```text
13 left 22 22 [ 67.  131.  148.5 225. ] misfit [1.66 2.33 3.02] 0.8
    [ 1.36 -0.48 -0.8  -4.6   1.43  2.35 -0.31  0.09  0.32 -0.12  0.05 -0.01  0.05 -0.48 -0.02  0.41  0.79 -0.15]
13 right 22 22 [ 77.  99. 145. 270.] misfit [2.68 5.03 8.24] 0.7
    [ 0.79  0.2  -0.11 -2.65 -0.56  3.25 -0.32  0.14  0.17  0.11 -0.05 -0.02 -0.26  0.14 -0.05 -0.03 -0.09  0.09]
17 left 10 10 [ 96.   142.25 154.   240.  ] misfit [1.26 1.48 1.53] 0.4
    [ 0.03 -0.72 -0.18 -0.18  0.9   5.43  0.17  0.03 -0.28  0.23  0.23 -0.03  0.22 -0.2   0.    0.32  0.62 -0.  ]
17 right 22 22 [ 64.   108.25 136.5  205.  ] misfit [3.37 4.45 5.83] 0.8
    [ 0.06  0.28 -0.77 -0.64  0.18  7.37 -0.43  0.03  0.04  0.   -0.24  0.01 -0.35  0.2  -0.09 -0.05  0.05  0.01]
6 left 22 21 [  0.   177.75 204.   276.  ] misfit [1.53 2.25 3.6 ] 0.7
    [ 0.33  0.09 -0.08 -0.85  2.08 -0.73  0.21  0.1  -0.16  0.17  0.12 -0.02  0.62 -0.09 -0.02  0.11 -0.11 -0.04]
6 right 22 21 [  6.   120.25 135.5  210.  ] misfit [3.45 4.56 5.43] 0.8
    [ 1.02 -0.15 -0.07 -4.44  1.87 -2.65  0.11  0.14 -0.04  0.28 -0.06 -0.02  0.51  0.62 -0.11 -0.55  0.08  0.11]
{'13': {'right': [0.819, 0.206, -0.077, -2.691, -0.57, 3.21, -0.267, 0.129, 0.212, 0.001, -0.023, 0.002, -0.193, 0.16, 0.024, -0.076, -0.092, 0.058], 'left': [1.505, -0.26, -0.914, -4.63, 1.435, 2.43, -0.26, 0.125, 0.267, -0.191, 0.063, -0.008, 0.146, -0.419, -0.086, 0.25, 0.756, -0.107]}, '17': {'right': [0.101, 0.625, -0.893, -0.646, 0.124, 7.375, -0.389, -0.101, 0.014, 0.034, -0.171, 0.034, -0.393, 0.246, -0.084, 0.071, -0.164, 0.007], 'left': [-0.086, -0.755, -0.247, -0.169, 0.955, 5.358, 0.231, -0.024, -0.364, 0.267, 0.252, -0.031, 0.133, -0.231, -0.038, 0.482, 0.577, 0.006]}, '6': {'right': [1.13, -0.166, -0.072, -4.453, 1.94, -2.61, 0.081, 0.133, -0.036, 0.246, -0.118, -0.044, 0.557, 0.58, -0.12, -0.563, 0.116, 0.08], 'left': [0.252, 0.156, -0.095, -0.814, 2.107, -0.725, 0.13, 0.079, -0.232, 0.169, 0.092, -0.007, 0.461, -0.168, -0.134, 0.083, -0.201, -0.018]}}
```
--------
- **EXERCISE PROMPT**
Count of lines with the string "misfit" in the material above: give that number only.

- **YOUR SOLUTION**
6